OUR DESPICABLE BETTERS: The Disciplinary Corporations.

The context is this: Hong Kong, a free, liberal, democratic, self-governing city was handed over to the powers that be in Beijing — a clutch of corrupt, brutal, dishonest, organ-harvesting, gulag-operating murderers — as part of an agreement with the United Kingdom, who once had sovereignty over Hong Kong as a colonial power. Beijing wants Hong Kong to be more like the rest of China, and the people of Hong Kong do not. They recently took to the streets to force the reversal of a decision that would have subjected Hong Kong residents to extradition to the so-called People’s Republic of China for certain crimes rather than be tried in Hong Kong under Hong Kong law. Because the junta in Beijing has no compunction about drumming up charges for political purposes, this would have represented a noose around the neck of every dissident in Hong Kong. Jun Takahashi tweeted his support for liberal democrats against mass-murdering national socialists.

And Nike sided with the mass-murdering national socialists.
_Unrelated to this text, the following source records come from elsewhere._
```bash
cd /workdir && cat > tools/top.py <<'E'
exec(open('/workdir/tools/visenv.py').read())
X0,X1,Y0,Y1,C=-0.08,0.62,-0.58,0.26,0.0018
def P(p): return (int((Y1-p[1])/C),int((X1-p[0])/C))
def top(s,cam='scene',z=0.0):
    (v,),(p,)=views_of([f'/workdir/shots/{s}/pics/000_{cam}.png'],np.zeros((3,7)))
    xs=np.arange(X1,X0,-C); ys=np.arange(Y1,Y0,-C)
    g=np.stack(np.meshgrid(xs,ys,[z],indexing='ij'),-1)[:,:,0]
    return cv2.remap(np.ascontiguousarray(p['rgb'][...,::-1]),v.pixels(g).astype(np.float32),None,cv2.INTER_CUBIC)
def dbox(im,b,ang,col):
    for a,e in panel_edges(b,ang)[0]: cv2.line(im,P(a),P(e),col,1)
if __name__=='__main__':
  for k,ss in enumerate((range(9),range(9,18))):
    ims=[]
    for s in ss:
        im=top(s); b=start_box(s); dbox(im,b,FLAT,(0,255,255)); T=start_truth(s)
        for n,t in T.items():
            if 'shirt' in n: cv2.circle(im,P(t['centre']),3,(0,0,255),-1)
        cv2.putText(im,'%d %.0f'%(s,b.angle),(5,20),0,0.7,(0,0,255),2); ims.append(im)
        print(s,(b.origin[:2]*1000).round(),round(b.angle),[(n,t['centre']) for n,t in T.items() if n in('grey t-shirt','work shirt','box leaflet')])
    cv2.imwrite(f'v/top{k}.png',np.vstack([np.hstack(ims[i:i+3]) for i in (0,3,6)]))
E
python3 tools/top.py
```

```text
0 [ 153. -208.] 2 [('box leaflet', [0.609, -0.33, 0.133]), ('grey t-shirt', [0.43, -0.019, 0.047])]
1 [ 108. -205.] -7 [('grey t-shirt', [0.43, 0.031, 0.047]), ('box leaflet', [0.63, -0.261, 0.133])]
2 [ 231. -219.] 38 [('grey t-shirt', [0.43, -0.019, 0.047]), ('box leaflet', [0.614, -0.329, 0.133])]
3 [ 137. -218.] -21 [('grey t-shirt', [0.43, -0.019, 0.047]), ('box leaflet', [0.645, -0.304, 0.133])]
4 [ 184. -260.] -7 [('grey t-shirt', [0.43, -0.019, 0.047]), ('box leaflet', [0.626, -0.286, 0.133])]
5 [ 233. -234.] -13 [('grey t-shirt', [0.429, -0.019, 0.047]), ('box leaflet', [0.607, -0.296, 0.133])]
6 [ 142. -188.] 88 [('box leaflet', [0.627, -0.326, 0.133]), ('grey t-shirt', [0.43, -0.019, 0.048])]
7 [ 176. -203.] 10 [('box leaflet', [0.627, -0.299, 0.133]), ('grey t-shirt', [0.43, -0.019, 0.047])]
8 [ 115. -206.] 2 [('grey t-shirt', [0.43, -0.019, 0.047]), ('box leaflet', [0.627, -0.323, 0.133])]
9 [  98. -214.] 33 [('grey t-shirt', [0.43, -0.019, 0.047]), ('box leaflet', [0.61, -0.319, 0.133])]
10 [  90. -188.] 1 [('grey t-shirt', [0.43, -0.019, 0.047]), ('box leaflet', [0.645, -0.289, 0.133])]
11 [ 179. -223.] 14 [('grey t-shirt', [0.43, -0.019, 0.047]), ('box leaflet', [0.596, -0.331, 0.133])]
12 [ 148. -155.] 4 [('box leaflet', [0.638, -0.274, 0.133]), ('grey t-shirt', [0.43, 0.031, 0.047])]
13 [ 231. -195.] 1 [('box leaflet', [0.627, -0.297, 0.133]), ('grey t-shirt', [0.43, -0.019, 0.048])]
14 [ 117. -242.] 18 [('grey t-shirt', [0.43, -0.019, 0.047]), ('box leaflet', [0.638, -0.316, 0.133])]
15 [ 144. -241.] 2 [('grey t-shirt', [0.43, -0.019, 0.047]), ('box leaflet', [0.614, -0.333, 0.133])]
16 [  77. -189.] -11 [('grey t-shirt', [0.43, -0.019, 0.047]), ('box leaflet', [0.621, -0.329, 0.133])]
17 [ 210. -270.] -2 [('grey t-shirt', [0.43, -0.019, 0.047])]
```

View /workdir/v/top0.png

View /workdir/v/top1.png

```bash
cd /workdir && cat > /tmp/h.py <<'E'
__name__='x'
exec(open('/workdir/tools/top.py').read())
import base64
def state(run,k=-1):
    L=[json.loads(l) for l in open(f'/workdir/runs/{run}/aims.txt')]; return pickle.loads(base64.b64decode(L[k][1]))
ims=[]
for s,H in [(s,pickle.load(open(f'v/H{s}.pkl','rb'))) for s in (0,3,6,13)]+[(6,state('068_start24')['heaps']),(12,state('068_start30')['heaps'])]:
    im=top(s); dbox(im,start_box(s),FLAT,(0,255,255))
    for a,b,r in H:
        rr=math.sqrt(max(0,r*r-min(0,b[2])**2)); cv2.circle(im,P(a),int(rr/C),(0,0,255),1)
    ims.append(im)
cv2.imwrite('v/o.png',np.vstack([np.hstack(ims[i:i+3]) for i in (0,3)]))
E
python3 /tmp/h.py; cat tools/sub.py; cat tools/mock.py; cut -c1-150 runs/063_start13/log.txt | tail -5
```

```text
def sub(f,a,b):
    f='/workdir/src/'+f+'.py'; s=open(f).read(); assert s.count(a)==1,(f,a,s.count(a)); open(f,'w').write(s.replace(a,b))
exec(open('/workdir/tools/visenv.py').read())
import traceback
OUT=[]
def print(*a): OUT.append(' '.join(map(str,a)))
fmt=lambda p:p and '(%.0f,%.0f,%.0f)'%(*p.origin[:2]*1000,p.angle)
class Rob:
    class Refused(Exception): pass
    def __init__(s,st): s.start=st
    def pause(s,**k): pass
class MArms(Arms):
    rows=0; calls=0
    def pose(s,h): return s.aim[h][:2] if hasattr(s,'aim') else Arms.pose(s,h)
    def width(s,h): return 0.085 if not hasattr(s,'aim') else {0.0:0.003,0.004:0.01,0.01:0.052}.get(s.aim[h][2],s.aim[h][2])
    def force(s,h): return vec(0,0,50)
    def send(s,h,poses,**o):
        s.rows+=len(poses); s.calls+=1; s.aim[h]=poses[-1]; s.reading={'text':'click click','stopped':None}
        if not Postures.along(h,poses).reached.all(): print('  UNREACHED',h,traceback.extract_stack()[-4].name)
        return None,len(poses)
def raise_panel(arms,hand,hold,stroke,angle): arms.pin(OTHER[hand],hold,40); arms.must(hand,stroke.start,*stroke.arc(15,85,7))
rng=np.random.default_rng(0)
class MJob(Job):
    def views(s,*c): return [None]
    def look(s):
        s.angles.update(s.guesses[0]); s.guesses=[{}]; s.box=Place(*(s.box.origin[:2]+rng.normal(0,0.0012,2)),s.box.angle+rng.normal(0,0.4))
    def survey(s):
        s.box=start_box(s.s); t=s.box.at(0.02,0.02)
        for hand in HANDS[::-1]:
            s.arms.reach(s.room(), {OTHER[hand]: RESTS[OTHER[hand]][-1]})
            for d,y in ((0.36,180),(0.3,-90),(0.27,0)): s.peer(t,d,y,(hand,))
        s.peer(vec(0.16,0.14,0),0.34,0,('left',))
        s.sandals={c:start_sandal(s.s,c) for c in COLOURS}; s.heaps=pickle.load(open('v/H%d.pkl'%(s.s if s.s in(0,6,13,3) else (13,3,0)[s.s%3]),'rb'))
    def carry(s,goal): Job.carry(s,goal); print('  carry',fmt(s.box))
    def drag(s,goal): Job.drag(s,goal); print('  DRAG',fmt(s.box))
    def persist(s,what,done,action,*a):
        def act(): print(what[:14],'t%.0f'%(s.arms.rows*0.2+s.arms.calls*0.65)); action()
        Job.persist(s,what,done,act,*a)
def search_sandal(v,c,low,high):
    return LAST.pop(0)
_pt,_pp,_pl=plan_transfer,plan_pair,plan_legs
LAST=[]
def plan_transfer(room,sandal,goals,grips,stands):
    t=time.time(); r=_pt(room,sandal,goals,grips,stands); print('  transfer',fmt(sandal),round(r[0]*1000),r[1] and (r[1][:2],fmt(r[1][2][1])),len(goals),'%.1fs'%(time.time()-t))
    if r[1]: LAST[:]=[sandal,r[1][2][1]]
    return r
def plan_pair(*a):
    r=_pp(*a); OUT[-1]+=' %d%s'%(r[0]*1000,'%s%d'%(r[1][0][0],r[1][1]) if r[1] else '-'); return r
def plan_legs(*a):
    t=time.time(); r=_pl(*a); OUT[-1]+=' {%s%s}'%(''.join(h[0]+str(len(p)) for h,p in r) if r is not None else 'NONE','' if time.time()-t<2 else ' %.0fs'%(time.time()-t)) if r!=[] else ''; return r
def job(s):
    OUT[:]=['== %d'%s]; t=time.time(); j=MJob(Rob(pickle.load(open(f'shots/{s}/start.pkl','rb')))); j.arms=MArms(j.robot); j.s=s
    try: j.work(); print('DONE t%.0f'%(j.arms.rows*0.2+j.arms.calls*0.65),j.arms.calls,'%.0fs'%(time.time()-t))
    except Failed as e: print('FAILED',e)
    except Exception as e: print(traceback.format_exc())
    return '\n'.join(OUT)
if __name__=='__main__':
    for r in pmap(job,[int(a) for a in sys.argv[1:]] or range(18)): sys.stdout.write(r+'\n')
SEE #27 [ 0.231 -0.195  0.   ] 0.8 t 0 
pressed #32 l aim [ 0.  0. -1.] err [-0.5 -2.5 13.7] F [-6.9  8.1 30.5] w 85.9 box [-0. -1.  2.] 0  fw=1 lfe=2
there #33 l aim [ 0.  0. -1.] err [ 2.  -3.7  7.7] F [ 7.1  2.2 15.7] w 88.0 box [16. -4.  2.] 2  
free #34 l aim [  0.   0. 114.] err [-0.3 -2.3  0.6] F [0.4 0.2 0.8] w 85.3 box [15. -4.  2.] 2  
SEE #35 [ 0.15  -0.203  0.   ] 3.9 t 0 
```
Swoosh: There goes your soul.

Nike likes to position itself as a courageous sponsor of dissidents in the economically and racially charged world of sports, for instance giving the heroic treatment to controversial former NFL quarterback Colin Kaepernick in a series of cinematic advertisements. Irrespective of your view on the particular merits of Kaepernick and his national-anthem protest, that is the sort of thing one likes to see a big corporation such as Nike do — to say, in essence: “Yes, this is potentially unpopular, and we may lose a few sales over it, but we’re Nike, and we’re big enough and rich enough to do what we think is right.” But of course there is rather less to it than that.

Trash.

Plus: “Ochlocracy — mob rule — sometimes takes the form of rioting or other kinds of open violence, as in the case of Antifa, but more often it consists in the mob bullying third parties — government or, increasingly, businesses — into implementing the mob’s agenda.” And frequently the third parties are actually happy to be “bullied.”